Putting city data to work at the Hackathon

Twenty-three data sets, twenty people and three hours. That’s the raw material for the kind of innovation that comes out of civic hackathons like the one held last month at the U.S. Cellular Center in Asheville as part of Open Data Day. The day-long conference on the benefits and uses of accessible government data culminated with three groups poring over open City of Asheville data and finding creative ways to put the information to use.

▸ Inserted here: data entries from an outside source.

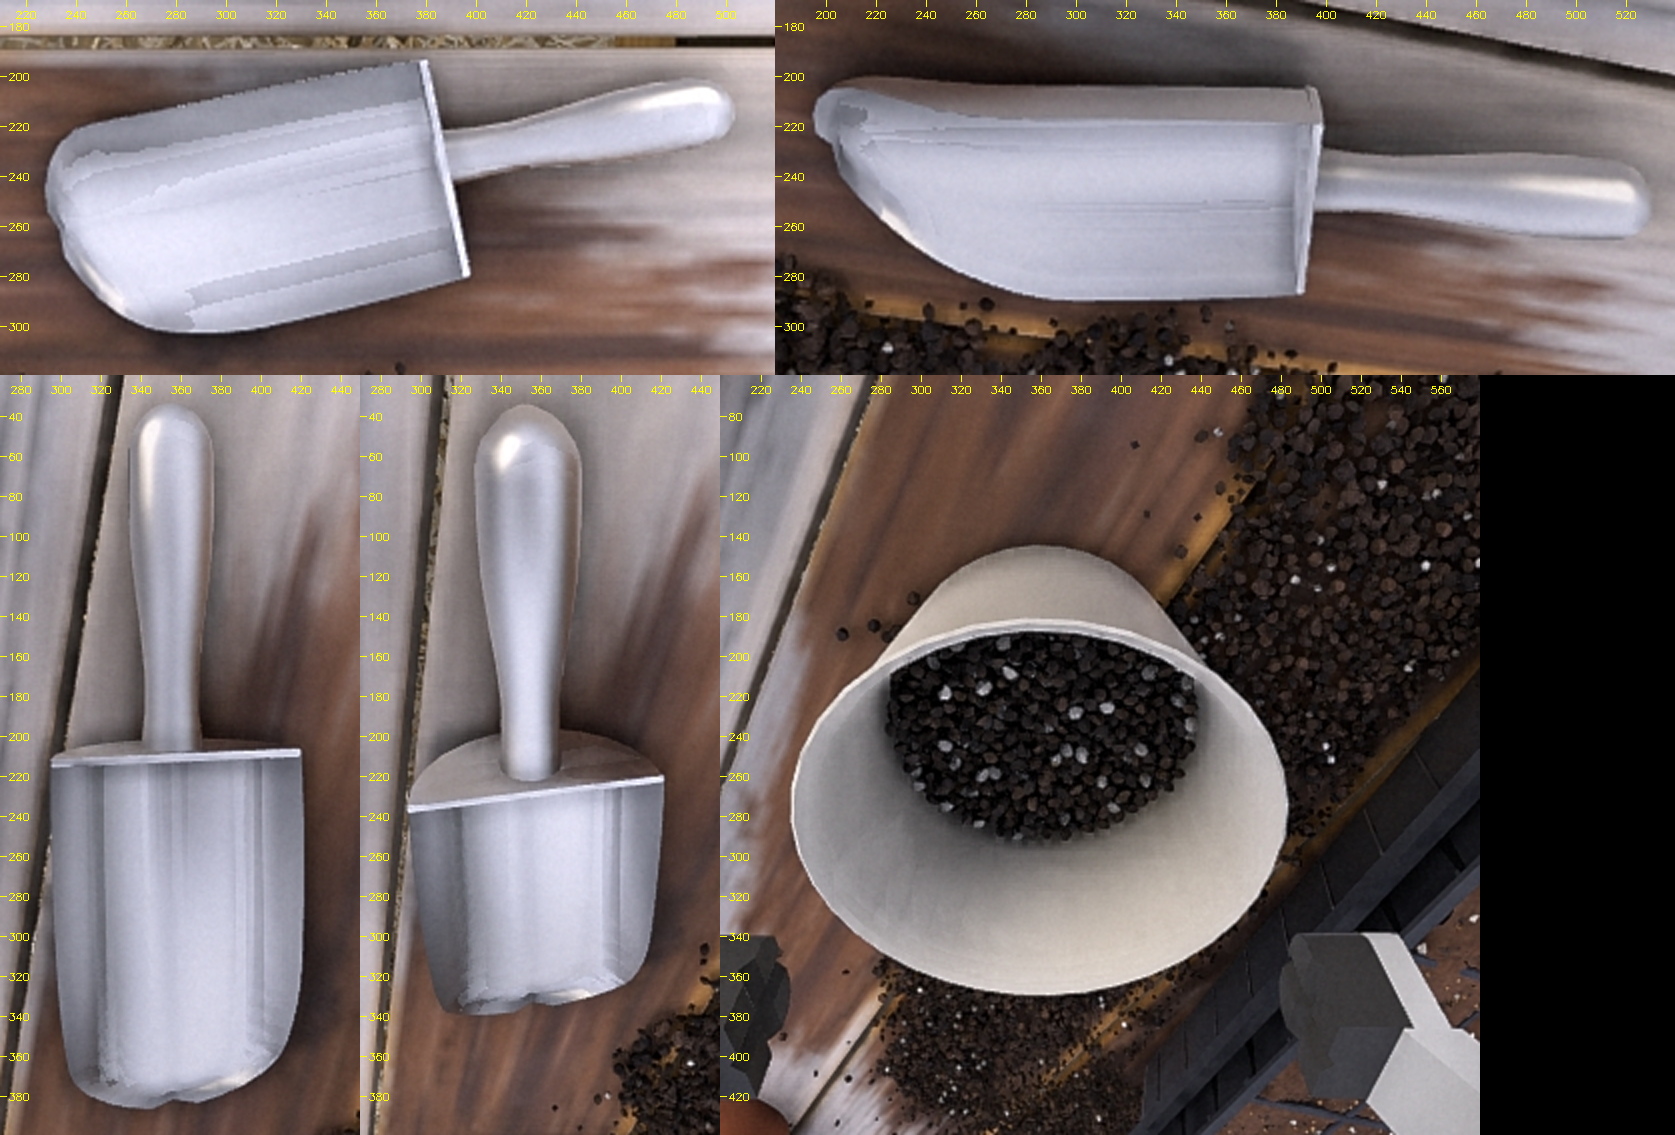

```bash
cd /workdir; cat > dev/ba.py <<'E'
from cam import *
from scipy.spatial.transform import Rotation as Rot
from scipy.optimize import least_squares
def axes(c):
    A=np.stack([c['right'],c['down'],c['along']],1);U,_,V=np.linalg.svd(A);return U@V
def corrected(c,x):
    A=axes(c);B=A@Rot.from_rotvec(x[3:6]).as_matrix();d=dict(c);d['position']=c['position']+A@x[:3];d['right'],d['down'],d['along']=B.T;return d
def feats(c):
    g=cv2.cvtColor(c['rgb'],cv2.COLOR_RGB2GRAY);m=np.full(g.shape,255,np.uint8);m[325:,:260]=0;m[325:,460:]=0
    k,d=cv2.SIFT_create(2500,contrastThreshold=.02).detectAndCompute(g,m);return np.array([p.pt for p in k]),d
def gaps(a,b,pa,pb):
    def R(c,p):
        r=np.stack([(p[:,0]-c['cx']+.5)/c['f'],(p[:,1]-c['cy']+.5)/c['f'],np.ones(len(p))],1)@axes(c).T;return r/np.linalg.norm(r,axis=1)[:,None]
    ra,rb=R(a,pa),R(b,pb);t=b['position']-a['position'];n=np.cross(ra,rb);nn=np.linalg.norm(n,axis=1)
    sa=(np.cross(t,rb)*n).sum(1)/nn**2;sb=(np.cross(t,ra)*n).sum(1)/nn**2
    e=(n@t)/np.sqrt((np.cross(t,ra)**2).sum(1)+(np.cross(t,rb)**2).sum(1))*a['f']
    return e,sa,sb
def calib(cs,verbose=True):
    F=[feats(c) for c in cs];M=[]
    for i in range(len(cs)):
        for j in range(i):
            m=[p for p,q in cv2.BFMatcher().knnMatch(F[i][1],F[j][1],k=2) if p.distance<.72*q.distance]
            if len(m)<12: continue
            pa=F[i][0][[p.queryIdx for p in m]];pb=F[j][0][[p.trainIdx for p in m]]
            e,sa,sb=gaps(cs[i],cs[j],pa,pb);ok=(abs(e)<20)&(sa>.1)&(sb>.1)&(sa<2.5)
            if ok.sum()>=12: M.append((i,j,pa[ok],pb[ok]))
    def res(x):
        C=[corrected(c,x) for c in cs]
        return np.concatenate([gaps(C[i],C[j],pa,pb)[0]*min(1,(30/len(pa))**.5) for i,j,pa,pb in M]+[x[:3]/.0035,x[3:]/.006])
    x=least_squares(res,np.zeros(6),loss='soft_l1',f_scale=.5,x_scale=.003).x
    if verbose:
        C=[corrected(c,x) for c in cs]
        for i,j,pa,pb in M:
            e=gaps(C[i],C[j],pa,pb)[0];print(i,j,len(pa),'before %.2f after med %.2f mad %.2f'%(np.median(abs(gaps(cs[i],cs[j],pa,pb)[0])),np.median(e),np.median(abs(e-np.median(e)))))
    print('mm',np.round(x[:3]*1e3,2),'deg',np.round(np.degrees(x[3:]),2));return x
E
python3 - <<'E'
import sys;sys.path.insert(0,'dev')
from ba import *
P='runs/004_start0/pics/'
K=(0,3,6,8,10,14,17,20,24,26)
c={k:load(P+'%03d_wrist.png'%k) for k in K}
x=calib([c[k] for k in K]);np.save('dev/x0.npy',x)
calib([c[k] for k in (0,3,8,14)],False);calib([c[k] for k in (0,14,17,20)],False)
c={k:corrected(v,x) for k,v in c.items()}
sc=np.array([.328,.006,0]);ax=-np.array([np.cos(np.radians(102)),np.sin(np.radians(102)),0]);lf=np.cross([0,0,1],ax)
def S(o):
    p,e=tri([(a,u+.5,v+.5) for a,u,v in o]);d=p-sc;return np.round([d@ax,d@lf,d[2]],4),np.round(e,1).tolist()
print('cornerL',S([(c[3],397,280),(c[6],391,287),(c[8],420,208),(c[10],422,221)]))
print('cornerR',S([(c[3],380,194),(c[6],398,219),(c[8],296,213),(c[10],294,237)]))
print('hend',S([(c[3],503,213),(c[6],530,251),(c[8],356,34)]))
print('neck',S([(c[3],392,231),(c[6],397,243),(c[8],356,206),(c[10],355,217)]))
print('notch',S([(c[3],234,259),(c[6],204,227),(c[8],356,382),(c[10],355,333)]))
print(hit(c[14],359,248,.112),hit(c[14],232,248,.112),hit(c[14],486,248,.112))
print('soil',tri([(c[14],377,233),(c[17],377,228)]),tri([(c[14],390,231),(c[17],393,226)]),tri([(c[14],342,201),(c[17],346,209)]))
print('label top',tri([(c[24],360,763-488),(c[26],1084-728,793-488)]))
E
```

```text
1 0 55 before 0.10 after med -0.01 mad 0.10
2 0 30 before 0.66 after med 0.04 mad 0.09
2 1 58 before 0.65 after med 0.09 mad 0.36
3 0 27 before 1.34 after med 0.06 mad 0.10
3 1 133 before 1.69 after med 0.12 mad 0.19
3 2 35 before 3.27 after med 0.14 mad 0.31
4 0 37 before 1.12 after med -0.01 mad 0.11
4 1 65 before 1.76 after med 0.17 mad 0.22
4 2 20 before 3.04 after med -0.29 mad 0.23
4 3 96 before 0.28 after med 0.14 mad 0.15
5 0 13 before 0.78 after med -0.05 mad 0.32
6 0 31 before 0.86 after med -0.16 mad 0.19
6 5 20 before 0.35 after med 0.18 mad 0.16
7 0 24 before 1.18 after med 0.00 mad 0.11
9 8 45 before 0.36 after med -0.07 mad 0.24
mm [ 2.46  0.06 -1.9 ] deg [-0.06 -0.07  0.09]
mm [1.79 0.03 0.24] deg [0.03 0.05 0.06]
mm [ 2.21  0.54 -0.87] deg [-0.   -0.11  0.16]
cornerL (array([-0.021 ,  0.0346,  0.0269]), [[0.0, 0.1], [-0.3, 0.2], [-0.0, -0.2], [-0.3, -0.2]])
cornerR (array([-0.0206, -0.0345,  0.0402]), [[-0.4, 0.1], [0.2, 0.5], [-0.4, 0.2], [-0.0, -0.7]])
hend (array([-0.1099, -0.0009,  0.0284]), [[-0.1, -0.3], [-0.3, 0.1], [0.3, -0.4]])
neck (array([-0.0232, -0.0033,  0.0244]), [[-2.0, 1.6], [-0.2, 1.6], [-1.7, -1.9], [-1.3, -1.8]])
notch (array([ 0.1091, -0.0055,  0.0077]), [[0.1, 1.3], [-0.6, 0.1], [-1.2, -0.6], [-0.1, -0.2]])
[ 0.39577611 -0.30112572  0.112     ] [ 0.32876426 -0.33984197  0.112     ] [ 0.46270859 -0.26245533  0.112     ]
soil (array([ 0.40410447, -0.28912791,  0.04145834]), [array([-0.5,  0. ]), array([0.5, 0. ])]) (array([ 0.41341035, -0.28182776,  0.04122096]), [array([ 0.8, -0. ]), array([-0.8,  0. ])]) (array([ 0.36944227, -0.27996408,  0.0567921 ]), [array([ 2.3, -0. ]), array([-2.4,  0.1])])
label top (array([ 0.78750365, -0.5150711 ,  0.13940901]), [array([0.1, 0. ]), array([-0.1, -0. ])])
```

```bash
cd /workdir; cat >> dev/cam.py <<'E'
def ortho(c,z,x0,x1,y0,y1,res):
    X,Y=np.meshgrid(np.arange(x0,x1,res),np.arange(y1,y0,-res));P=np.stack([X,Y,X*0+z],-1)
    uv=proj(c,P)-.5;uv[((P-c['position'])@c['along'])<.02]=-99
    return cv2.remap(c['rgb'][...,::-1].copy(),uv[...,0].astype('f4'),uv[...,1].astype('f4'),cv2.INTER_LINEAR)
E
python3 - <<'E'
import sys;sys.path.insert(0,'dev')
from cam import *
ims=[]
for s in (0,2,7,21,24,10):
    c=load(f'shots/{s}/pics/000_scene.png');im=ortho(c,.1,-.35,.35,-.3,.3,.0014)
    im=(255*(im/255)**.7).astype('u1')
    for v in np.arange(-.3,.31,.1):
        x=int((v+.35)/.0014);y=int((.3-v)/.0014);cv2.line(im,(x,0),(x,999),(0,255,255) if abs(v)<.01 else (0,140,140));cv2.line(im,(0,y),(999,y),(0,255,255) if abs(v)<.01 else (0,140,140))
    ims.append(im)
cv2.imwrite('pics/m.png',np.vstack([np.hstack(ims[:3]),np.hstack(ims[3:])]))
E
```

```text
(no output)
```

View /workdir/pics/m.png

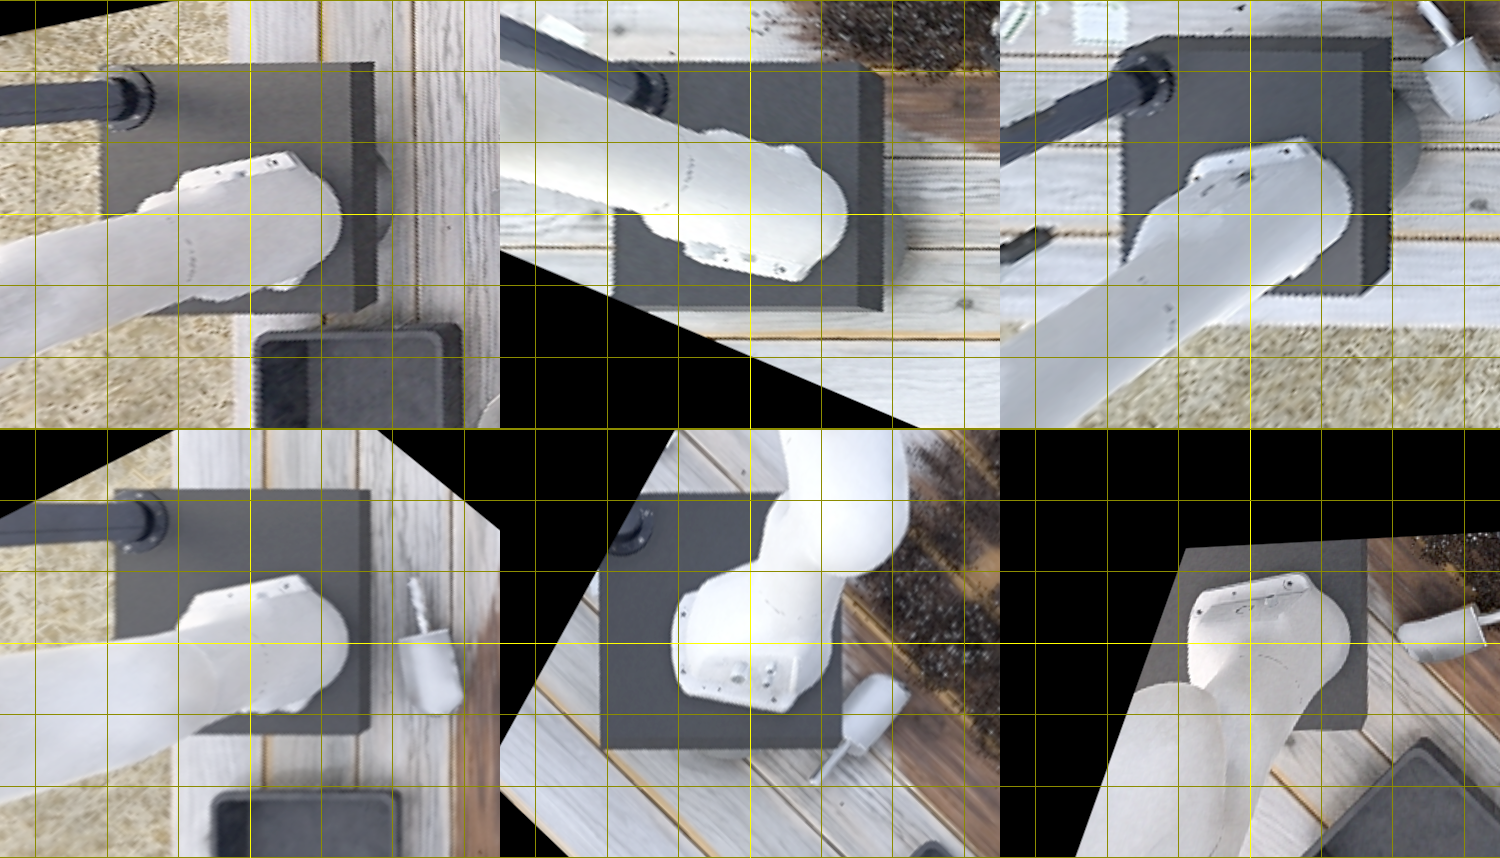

“There was probably more excitement about the hackathon than anything else” says GIS analyst Scott Barnwell. Barnwell and other members of the City’s Information Technology team arranged the data sets using information that was largely already available to the public but that was enhanced by being consolidated into a City of Asheville Open Data catalog.

Some 23 sets include databases of City-owned property, business license locations and information sets culled from the GIS-based mapAsheville tool.

“The city has a lot of information out there and we keep adding more as we think of ways to apply tools like mapAsheville,” Barnwell says. “The trick is and will continue to be how to best get it into the hands of the people who can benefit from it.”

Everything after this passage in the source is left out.